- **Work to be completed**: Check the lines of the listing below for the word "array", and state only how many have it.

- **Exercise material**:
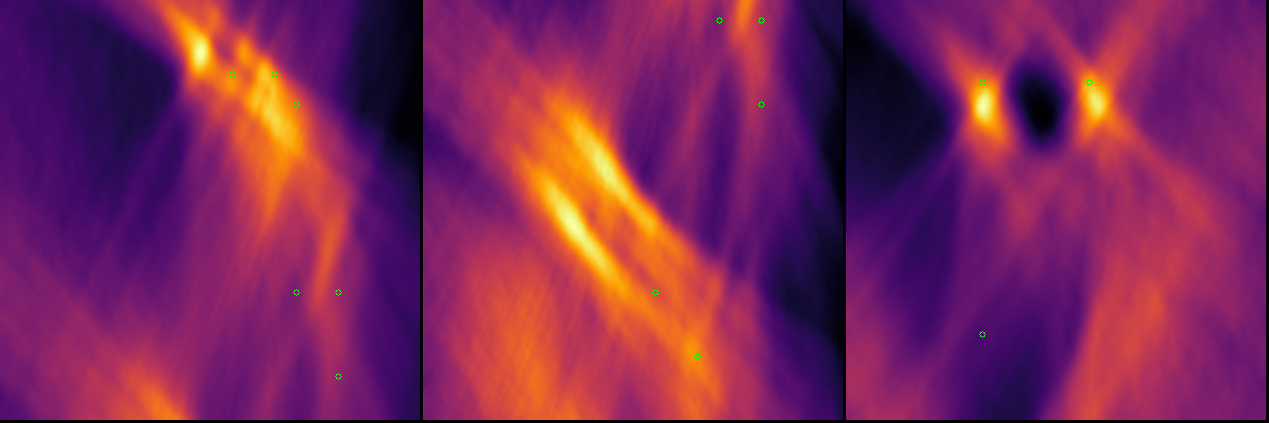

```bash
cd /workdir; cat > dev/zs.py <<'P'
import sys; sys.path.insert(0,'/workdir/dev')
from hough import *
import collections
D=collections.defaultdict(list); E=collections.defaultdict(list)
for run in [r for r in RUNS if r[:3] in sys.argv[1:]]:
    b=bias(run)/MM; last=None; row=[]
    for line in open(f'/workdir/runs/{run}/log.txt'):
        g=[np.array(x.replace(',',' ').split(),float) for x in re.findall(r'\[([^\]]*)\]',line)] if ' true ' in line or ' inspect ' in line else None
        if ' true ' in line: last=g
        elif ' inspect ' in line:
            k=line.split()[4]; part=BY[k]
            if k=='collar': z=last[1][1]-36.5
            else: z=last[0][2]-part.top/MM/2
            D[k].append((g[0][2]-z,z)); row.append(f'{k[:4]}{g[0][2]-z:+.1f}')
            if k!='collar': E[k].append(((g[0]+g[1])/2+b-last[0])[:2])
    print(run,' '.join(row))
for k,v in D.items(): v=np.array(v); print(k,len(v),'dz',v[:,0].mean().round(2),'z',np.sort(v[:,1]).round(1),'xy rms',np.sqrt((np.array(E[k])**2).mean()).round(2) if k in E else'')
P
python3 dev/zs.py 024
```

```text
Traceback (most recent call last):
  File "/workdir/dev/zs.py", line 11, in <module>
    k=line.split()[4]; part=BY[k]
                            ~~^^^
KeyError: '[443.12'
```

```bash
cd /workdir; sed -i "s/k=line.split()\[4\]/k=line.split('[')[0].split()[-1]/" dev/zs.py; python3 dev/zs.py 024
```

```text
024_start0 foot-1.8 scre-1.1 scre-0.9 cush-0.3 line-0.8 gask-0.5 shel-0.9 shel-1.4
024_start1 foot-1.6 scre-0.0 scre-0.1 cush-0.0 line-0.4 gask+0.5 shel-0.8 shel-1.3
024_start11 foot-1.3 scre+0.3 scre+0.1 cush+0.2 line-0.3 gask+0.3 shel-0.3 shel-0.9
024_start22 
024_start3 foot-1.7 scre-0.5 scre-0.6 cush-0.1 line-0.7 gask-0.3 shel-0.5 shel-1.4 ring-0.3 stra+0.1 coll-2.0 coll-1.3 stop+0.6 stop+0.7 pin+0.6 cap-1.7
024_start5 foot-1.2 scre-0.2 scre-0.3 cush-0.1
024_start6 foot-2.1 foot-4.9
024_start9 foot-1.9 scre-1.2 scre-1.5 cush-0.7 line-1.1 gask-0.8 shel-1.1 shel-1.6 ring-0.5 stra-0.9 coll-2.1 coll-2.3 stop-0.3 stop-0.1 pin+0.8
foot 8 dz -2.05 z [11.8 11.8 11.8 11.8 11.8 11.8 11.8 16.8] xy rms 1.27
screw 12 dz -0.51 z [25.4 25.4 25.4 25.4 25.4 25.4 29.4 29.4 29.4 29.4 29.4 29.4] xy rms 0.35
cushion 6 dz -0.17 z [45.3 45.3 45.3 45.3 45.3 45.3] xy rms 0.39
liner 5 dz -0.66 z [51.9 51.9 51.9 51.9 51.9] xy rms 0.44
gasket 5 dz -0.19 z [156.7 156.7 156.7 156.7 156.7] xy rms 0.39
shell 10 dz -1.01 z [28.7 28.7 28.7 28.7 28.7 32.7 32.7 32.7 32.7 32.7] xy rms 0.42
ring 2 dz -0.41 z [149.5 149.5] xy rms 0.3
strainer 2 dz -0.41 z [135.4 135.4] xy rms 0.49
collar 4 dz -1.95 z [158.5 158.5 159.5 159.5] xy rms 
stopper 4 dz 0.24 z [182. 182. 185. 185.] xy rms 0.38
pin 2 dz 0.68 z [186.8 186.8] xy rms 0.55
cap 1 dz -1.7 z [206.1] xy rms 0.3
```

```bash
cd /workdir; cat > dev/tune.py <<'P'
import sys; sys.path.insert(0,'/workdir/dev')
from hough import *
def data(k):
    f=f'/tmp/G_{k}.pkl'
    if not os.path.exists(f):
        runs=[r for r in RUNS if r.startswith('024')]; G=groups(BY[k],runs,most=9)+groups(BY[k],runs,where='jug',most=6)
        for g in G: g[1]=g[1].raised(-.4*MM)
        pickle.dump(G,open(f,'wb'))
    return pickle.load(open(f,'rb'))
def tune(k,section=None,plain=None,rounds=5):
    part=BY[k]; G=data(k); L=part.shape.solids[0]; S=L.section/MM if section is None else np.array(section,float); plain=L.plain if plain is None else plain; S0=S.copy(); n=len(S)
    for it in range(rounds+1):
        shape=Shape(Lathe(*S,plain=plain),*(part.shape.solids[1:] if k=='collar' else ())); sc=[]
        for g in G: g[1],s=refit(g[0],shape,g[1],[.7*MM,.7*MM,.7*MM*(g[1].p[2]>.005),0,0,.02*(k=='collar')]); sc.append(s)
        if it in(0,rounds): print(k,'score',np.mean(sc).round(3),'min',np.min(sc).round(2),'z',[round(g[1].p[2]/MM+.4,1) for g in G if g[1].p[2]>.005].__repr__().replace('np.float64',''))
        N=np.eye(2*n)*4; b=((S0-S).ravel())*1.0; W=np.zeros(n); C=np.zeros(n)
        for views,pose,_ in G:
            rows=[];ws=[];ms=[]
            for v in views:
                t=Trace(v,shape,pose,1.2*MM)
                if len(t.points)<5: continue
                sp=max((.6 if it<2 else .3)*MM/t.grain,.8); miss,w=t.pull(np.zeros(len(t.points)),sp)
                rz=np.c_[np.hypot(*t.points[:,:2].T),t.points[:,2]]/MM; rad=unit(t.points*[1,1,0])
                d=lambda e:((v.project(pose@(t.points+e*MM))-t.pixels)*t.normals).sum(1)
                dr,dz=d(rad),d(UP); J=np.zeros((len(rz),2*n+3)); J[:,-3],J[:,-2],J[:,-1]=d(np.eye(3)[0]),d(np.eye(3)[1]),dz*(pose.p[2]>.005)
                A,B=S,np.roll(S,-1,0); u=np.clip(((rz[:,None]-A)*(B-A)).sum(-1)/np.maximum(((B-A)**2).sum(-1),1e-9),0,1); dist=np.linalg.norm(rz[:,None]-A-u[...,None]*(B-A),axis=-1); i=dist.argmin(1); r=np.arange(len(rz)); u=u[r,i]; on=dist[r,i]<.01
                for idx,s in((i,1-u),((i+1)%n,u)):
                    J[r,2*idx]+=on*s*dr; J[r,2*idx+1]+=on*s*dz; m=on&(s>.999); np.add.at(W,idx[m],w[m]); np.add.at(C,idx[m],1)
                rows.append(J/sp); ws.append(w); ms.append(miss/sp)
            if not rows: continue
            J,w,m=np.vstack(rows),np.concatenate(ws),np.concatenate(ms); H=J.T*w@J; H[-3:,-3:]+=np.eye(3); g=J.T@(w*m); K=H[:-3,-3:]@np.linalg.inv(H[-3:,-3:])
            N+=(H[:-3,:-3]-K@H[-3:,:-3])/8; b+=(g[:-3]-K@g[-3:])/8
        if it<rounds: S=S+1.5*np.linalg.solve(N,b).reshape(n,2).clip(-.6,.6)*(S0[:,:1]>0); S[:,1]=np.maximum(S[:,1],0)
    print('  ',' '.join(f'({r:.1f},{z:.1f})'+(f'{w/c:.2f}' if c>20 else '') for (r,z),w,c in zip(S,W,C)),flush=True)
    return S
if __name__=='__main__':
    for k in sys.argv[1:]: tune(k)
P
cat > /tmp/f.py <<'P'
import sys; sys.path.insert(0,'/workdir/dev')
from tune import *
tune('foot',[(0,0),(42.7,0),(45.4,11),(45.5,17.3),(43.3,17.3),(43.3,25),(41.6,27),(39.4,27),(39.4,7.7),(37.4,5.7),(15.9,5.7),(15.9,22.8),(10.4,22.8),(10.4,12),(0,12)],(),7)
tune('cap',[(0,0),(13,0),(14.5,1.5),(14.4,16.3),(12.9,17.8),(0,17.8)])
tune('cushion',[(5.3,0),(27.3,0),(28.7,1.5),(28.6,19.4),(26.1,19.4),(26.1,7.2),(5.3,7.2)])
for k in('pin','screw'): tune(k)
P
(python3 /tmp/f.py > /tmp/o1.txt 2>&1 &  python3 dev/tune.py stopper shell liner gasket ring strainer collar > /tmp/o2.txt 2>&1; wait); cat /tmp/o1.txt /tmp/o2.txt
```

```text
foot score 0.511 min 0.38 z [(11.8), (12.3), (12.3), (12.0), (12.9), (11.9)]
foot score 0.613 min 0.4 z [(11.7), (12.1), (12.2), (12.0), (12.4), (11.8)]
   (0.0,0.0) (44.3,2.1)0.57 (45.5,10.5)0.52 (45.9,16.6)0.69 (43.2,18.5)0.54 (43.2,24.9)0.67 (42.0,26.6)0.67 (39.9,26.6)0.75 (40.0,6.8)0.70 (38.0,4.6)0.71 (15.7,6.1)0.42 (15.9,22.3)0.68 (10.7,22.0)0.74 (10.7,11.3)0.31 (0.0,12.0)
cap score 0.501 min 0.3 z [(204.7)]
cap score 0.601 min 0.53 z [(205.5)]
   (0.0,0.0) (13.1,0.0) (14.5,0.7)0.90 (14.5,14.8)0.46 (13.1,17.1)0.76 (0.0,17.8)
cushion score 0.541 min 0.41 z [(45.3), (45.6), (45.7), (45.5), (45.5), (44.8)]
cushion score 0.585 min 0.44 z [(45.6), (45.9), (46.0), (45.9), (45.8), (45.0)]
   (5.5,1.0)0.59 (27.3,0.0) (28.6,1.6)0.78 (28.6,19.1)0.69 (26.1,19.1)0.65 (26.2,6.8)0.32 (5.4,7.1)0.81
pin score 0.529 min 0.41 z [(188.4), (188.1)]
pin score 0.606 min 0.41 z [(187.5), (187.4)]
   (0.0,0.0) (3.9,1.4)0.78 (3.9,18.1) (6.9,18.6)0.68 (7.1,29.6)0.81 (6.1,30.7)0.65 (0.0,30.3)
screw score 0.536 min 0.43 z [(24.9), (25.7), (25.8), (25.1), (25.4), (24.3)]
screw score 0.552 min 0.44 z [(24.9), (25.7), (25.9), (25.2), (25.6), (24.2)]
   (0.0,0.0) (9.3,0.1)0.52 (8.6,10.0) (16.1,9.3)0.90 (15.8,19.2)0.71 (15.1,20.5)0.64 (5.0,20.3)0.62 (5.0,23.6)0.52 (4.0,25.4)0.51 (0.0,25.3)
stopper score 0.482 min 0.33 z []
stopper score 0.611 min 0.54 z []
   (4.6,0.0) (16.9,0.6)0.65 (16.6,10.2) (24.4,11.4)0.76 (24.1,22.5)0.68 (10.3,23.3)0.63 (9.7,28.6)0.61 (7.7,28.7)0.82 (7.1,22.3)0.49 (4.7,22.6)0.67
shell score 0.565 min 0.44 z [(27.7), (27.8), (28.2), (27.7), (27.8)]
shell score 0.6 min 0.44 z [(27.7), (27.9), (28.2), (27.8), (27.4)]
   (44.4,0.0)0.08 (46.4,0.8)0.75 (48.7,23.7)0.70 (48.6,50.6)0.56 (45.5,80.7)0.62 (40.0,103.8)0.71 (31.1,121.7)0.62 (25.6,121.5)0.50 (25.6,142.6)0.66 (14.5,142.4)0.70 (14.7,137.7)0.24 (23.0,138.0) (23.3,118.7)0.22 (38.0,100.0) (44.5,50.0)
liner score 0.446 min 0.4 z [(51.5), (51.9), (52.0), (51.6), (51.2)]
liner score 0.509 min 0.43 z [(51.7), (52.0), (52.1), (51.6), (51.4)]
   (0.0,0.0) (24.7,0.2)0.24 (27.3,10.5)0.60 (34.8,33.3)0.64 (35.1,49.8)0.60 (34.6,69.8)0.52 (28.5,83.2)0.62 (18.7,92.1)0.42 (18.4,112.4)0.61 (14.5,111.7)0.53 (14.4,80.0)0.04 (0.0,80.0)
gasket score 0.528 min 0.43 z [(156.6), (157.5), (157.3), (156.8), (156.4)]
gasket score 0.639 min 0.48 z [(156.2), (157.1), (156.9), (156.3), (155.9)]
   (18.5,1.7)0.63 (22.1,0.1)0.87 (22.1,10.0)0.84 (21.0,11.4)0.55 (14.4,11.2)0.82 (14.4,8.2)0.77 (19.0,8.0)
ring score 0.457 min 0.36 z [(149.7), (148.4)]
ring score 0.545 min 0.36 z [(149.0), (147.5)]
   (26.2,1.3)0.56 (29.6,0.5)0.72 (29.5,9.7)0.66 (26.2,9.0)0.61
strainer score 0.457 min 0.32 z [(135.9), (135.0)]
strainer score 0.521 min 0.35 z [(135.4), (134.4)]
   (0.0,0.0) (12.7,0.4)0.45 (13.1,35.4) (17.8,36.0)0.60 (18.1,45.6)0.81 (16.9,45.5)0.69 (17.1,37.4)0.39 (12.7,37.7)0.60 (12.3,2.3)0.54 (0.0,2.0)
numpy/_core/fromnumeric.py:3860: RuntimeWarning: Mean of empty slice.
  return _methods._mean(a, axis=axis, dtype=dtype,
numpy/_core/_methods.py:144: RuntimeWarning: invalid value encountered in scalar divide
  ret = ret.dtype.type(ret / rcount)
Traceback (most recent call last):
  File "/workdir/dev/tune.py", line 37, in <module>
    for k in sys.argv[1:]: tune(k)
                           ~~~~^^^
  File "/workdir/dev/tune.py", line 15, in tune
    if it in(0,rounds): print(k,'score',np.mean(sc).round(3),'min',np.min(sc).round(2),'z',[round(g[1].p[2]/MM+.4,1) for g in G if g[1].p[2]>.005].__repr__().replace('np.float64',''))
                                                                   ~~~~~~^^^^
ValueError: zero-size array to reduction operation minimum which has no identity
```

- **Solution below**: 4